Боюсь, она права. Долгая будет прогулочка под землей. И как назло именно сегодня, после долгих недель затяжных дождей и ветров, выдался солнечный день, настоящий золотой октябрь. Лучше бы мы поехали в Портобелло-Бич. Так нет же, пришлось тащиться в Тупик Мэри Кинг. Тупиками в Эдинбурге зовутся перестроенные улицы, которые когда-то примыкали к центральной улице, известной как Хай-стрит, или Королевская Миля. У каждого тупика свое имя, по большей части по названию ремесленных гильдий, располагавшихся на этих улицах. Так появились Мясной рынок, Тупик адвокатов, Переулок поэтов. Или их называли именами богатых и влиятельных горожан, как, например, дама Мэри Кинг.

Тупик Мэри Кинг не просто переулок — это знаменитый эдинбургский «город под городом». Здесь под землей располагаются два уровня перепутанных проходов, улочек и бесчисленное количество разных помещений. Этот квартал когда-то просто замуровали, чтобы уберечь город от распространения чумы и другой заразы. А наверху на этом самом месте возвели ратушу. Так исчез под землей целый квартал семнадцатого века с весьма мрачной репутацией, и несколько веков к нему не было никакого доступа.

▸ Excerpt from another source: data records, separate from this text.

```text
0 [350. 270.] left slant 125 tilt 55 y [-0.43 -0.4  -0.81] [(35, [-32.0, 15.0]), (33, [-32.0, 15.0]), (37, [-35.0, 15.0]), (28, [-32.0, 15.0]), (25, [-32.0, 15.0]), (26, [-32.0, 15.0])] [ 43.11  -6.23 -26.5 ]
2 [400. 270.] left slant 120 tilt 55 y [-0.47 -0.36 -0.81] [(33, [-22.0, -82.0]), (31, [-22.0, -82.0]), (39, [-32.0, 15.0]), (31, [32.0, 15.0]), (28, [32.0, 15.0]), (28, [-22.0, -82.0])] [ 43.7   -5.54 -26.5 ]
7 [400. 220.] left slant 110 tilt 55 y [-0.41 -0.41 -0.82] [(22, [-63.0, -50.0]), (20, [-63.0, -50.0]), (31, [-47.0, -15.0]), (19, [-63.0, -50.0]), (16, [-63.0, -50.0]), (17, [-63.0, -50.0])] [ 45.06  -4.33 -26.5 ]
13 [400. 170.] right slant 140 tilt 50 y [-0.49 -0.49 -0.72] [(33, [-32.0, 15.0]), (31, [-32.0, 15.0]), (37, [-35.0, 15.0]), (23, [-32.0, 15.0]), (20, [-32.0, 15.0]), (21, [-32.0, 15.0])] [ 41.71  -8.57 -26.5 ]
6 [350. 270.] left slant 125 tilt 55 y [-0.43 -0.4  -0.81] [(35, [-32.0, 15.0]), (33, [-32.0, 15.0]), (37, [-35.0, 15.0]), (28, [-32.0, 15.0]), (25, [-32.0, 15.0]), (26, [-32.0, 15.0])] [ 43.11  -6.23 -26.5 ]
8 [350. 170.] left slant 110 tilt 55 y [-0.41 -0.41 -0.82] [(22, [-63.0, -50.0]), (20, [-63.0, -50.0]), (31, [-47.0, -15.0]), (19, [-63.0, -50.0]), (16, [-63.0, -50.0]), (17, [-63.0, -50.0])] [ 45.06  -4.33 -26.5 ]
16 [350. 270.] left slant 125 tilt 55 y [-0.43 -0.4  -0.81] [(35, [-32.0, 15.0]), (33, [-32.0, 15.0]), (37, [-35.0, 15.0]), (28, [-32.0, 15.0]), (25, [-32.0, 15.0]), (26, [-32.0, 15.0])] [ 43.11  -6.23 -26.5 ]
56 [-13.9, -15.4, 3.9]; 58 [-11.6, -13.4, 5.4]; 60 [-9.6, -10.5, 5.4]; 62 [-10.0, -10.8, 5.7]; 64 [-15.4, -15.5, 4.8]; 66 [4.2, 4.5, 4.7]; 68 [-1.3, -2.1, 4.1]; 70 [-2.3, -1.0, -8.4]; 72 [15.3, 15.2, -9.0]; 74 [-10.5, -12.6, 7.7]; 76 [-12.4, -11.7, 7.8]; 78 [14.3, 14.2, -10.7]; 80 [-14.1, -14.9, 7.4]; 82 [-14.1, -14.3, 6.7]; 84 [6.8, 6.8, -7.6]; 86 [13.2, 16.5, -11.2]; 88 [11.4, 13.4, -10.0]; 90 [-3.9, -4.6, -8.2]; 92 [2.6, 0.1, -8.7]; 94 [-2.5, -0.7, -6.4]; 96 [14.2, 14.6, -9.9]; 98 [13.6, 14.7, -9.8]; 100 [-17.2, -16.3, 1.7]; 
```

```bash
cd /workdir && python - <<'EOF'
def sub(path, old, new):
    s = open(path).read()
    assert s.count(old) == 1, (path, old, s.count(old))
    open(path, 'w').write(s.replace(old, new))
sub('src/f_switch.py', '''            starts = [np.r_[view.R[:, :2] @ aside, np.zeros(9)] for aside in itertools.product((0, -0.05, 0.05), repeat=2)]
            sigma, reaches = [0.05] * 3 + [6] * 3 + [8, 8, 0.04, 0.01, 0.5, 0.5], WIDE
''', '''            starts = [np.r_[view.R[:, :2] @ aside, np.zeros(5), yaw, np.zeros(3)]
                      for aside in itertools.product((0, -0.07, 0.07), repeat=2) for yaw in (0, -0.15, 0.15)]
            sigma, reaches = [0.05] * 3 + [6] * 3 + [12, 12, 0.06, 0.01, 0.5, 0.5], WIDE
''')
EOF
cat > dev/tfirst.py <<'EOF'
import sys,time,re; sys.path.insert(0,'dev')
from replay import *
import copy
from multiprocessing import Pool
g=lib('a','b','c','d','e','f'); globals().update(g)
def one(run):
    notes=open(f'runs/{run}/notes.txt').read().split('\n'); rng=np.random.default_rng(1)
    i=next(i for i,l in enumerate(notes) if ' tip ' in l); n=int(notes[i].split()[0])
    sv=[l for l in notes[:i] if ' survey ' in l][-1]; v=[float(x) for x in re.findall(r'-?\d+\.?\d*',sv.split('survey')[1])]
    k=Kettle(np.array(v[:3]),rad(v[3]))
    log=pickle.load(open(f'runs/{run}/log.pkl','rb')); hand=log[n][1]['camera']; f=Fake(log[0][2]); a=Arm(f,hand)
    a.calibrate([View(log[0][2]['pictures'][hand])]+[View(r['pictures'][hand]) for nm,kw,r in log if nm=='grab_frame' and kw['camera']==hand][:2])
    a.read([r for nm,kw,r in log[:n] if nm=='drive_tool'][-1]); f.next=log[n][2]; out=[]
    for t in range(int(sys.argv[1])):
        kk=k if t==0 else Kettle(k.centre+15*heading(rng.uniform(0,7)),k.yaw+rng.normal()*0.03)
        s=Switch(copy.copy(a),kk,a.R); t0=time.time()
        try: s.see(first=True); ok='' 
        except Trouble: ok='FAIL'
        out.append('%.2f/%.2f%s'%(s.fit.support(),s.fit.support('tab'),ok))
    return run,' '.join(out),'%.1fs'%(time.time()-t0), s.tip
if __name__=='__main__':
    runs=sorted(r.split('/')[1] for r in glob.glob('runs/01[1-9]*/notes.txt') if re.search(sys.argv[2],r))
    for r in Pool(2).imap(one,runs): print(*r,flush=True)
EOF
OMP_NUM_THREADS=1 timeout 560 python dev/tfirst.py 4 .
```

Лишь пару лет назад туда стали пускать посетителей. Артистичные экскурсоводы в костюмах тех времен ежедневно представляют туристам, что это была за жизнь несколько веков назад (откровенно говоря, довольно скудная). Аттракцион для чудаков, которым интересна старина, кого не пугают мрачные своды. Впрочем, от туристов нет отбоя: желающих посетить подземелья, замурованные три века назад, предостаточно.

Семеро туристов в нашей группе, в том числе Валери, приплясывали на месте от нетерпения. Француженка стояла впереди всех и ловила каждое слово Френсиса Пула.

— Давай отгадывать, откуда приехали эти, в группе? — прошептала Камилла. — На спор! Пожилая парочка точно из Америки. А после этого я куплю стакан клубники с фруктами.